— У нас в Негерде муж наказал жену. — Альфред почти задохнулся от возмущения. — На второй день после свадьбы он выволок её на площадь перед монастырём и привязал к столбу. Кричал, тряс простыней, а простыня-то чистая. После брачной ночи-то, каково? Он-то думал, на невинной женится, а у неё уже были мужчины. Он позвал нашего аббата, и пока тот читал над той женой «Четырёхлистник» о её грехе, муж сёк её розгами. Ровно сто сорок ударов, как сказал аббат, — послушник снова потряс в воздухе книгой, — а потом ножом состриг ей волосы по самую кожу и вырезал на лбу птицу, как у миртовых птичек.

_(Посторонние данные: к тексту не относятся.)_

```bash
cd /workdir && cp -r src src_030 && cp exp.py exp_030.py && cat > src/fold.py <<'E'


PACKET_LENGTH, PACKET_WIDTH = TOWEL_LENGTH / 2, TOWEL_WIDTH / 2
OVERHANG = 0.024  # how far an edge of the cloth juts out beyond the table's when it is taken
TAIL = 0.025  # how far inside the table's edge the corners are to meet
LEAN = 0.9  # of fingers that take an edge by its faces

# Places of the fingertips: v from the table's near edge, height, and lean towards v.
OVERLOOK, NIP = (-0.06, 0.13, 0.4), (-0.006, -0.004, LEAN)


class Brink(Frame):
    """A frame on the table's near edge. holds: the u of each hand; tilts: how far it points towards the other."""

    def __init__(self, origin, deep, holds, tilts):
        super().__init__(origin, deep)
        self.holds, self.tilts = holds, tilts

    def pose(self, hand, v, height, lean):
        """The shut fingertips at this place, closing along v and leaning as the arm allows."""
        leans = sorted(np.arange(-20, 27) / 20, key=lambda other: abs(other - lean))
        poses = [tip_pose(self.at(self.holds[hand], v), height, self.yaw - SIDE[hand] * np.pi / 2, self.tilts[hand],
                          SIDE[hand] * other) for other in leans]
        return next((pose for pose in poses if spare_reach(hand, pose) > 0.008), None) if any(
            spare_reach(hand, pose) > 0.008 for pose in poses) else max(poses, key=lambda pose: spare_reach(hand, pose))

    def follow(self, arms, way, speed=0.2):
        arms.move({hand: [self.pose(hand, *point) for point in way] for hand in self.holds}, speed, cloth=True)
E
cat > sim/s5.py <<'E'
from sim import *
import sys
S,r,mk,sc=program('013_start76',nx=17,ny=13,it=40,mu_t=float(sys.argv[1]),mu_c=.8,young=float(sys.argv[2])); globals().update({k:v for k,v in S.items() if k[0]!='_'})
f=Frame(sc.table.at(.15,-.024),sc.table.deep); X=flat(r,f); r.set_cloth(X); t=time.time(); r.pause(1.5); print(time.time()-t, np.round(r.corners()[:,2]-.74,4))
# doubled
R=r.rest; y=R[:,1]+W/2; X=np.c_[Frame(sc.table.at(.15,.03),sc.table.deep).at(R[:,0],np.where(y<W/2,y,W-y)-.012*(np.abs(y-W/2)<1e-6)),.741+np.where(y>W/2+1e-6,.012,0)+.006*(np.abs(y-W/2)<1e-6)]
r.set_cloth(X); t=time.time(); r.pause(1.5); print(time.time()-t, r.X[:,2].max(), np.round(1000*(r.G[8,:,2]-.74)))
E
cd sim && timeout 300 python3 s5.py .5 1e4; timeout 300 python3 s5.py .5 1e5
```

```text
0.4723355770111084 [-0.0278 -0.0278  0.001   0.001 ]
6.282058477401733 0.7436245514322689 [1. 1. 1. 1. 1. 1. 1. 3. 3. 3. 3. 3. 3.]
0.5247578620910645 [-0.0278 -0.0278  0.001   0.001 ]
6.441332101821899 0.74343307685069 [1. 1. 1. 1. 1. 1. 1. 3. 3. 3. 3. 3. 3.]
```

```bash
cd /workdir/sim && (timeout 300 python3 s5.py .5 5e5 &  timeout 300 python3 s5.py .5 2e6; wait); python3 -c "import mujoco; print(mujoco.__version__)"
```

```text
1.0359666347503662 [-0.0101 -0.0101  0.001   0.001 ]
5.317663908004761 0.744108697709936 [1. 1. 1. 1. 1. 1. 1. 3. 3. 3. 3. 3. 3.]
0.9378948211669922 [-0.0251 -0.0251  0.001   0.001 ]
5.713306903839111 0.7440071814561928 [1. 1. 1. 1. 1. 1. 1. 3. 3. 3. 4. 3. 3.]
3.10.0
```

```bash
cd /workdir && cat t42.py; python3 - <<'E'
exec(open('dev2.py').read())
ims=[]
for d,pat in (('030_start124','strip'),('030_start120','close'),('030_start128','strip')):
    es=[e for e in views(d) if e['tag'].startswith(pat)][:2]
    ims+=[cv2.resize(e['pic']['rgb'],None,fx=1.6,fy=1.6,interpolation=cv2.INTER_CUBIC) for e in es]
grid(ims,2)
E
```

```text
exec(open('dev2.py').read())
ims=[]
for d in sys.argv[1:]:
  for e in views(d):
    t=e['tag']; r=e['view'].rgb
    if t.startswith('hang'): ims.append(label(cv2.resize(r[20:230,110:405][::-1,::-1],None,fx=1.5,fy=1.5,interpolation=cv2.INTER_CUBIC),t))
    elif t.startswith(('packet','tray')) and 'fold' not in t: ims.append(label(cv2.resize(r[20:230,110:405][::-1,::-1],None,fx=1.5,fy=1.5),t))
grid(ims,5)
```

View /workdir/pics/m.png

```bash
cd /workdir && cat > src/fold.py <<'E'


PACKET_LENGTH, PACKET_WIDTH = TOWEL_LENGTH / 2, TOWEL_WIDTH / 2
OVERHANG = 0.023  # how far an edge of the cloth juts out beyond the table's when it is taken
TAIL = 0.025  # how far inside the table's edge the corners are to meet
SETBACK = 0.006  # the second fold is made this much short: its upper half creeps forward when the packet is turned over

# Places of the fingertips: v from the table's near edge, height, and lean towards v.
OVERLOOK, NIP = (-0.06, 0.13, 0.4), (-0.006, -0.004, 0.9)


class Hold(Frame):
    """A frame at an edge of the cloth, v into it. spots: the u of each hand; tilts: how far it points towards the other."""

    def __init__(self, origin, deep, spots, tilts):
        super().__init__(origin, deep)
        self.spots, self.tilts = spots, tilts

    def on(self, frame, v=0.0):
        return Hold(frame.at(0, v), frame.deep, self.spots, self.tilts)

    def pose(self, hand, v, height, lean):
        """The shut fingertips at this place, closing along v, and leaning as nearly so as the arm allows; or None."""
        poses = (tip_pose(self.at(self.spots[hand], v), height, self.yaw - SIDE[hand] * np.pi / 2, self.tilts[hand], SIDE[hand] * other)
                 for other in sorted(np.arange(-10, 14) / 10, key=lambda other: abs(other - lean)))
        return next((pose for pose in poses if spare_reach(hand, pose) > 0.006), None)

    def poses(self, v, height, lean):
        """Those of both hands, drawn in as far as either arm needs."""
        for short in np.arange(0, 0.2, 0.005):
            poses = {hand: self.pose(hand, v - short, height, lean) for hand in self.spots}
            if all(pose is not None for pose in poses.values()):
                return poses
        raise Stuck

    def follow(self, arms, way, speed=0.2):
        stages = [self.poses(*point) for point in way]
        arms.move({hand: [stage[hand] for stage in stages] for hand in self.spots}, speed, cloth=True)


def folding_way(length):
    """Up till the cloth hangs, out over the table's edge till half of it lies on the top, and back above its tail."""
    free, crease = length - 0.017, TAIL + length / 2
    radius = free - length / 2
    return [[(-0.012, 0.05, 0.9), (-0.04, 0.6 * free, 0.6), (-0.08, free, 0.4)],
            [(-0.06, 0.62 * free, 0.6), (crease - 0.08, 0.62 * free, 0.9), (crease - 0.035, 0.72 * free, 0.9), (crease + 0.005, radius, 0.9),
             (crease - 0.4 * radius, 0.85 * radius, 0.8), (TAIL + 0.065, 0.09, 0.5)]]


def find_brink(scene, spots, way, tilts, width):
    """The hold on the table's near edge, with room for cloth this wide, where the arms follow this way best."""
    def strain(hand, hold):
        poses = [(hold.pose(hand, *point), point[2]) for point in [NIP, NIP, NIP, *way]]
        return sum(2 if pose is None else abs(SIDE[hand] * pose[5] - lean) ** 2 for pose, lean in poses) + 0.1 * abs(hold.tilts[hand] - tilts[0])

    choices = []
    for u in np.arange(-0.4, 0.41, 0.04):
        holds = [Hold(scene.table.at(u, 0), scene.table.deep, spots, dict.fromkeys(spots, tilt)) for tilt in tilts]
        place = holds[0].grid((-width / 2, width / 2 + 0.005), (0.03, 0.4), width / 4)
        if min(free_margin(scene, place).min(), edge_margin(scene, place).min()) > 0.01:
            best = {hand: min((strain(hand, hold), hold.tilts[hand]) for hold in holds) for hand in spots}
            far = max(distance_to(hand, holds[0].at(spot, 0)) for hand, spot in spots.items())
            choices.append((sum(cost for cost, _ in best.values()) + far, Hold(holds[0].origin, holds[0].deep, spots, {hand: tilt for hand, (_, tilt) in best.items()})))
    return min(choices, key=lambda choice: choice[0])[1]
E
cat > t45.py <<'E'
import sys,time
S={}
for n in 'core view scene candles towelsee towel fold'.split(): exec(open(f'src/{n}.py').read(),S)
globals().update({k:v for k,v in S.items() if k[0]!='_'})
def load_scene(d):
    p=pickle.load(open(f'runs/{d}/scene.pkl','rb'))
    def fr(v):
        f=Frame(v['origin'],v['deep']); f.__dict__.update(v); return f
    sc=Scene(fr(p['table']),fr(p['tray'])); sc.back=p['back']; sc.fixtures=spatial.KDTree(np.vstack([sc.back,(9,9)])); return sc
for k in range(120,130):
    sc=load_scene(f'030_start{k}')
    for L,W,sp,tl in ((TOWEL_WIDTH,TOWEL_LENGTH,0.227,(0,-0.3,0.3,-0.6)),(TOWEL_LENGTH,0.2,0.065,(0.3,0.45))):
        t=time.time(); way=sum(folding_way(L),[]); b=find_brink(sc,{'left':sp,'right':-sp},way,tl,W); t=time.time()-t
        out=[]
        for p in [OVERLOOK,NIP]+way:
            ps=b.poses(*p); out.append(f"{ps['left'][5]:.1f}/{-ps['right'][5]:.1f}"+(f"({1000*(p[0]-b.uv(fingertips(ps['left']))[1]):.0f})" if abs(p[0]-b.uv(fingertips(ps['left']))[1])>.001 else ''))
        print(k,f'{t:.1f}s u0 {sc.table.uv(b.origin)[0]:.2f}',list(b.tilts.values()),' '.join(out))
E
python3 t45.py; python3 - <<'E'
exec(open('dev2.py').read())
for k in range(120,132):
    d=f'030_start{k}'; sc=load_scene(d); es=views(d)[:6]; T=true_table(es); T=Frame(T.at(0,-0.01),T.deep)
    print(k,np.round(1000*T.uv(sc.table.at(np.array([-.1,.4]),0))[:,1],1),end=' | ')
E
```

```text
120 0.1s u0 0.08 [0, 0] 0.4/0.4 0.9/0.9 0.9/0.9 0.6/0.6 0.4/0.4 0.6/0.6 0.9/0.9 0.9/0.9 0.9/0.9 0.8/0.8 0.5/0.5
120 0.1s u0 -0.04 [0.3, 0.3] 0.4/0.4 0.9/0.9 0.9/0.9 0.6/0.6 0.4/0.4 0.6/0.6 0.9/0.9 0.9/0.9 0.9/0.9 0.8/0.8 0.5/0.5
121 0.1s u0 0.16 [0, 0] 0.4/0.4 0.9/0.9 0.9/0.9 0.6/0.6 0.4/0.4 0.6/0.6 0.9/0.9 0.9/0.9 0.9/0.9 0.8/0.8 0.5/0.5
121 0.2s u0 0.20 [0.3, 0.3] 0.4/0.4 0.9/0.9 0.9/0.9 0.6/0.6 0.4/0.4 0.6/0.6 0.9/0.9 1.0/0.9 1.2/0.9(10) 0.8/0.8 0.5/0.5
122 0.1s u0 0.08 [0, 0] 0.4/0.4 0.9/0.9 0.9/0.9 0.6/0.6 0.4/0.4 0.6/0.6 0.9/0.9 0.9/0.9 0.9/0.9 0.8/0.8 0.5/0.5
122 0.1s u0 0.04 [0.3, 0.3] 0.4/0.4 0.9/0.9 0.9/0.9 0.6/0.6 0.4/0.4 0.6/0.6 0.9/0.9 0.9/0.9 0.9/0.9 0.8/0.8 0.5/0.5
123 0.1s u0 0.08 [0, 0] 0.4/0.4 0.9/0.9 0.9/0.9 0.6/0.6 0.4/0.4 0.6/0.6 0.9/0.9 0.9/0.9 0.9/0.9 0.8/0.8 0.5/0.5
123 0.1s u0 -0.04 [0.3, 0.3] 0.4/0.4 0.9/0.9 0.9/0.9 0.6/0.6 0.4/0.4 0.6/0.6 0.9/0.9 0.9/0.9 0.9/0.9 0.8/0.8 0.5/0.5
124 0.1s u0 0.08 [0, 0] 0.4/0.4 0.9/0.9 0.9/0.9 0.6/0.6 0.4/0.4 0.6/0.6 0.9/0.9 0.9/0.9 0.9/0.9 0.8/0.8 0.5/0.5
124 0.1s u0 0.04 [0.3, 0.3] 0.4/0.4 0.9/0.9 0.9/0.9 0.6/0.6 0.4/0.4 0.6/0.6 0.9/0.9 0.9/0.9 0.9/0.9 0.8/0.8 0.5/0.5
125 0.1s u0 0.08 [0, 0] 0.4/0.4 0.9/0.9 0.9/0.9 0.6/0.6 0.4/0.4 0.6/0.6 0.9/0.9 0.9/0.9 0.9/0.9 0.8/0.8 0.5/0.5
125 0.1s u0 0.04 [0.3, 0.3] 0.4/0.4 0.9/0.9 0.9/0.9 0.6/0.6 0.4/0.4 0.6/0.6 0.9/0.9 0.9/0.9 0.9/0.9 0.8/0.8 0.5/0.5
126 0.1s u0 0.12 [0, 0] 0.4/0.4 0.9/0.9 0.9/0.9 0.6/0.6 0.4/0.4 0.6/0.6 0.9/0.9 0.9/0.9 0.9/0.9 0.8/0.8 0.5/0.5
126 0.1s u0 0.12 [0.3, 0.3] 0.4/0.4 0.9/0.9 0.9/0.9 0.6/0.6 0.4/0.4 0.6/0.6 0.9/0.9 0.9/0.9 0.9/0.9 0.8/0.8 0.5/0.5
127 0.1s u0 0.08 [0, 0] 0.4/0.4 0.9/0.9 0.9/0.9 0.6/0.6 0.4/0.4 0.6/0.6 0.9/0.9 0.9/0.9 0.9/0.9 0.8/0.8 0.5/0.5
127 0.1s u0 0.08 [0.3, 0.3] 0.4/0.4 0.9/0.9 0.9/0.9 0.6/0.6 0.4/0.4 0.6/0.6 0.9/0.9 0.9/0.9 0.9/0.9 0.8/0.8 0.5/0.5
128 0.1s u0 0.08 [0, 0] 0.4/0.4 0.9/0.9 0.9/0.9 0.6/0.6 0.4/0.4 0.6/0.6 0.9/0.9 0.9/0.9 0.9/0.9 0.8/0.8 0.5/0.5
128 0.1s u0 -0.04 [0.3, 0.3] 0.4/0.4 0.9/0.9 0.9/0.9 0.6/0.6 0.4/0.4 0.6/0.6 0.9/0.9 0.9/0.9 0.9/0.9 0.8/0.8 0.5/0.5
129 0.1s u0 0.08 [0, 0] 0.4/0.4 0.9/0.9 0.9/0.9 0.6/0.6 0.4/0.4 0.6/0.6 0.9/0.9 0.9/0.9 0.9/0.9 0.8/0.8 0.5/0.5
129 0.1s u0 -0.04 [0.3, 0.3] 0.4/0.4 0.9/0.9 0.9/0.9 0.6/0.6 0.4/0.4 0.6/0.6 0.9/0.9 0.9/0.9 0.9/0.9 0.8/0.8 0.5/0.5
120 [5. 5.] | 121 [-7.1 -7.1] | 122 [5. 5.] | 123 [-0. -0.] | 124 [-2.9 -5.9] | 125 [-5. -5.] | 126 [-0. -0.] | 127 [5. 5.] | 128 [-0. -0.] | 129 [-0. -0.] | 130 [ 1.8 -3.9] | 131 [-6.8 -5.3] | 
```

Когда она три дня без еды и воды просидела у столба, аббат забрал её и на сорок дней запер в старом монастырском крыле, а я все сорок дней кормил её лепёшками и водой. Когда она ушла, аббат сказал, что теперь Бог простил её грех, и она сможет получить душу. Я не хочу, чтобы с Данкой сделали то же самое.
— И ты считаешь, что твой аббат был прав, подвергнув ту женщину истязаниям и унижению?
— Он сказал, что так хочет Бог.
— И ты в этом уверен?
— Он сказал.
— Но ты уверен, что он прав?
— «Четырехлистник» говорит, что прелюбодеяние должно быть наказано.
— Побоями, унижением и голодом?
— Так сказал аббат.
— А что бы сделал ты? — спросил Ноэ. — «Четырёхлистник» не говорит, как именно должно быть наказано прелюбодеяние. Что бы сделал ты?
Альфред не знал, что на это ответить.
Тем временем Осе и Суаве, а также самые важные гости уже заняли почётные места на выстроенной рядом с площадью трибуне. Рядом с королём, по-хозяйски раскинувшись в кресле, сидел Тонгейр, крепко, до хруста держа руку Меганиры. Сразу за супругой самрата находился Согейр, который пытался с ней заговорить, но она молчала. Тонгейр махнул рукой, и только тогда она обменялась с племянником мужа парой приветливых фраз. Легат находил подобное отношение к женщине дикостью и не представлял себя запрещающим Ниле с кем-то говорить. Даже заикнись он об этом, его любимая жена вмиг огрела бы его подсвечником. Меганира говорила очень тихо и неуверенно касалась рукой шеи. Она почти не смотрела на него, скромно опустив глаза, но, когда подняла их, Согейр внезапно застыл, как олень, застигнутый охотником. Глаза Меганиры сверкали, как два огромных сапфира, в глубине которых бушевало штормовое море. Отец говорил Согейру, что у всех дочерей трона Касарии были такие. Её взгляд был сокрушительным, как удар ножом в горло. Он никогда в жизни не видел таких страшных глаз, и непонятный испуг холодным дуновением скользнул по его спине. Женщина пару мгновений пристально смотрела легату в лицо и снова отвела взгляд, смущённо улыбнувшись. Рядом с Согейром сидела Нила. Она сразу почувствовала, как похолодела рука мужа.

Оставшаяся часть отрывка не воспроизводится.